One wonders how long a line that saves no fetus from destruction will hold in face of the Court’s moral concerns. The Court’s hostility to the right Roe and Casey secured is not concealed. Throughout, the opinion refers to obstetrician-gynecologists and surgeons who perform abortions not by the titles of their medical specialties, but by the pejorative label abortion doctor. A fetus is described as an unborn child, and as a baby, previability abortions are referred to as late-term, and the reasoned medical judgments of highly trained doctors are dismissed as preferences motivated by mere convenience.

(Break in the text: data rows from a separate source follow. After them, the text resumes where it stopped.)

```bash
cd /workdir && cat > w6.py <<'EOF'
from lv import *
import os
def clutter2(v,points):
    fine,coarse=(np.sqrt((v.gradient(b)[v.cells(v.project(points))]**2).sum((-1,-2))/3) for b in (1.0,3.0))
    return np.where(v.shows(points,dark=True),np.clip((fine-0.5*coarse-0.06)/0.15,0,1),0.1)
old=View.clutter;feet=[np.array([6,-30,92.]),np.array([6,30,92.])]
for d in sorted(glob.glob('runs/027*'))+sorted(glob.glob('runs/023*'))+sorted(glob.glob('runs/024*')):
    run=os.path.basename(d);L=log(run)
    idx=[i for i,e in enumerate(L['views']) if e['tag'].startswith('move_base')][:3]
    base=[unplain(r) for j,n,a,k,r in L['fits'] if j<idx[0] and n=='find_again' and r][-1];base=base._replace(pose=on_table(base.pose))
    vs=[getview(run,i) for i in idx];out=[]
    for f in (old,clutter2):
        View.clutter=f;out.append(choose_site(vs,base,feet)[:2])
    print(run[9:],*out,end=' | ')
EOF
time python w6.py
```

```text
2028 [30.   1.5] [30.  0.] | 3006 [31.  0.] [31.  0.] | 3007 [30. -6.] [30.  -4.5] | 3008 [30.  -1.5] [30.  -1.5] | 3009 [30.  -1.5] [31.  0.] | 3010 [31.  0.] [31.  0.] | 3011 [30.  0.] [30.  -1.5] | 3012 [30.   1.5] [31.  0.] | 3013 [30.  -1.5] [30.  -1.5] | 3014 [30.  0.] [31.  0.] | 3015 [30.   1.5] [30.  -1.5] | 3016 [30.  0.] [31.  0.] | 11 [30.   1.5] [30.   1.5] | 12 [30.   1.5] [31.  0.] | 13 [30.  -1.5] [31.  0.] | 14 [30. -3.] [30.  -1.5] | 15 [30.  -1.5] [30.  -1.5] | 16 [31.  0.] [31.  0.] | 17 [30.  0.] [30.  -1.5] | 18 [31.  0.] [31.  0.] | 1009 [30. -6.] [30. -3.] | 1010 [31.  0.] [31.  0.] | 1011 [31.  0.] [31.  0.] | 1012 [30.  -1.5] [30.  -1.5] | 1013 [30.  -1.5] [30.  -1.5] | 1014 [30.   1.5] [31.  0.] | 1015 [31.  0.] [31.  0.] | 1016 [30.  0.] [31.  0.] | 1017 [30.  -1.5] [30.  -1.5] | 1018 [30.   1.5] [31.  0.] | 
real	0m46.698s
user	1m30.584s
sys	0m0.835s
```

In sum, the notion that the Partial-Birth Abortion Ban Act furthers any legitimate governmental interest is, quite simply, irrational. The Courts defense of the statute provides no saving explanation. In candor, the Act, and the Court’s defense of it, cannot be understood as anything other than an effort to chip away at a right declared again and again by this Court and with increasing comprehension of its centrality to women’s lives.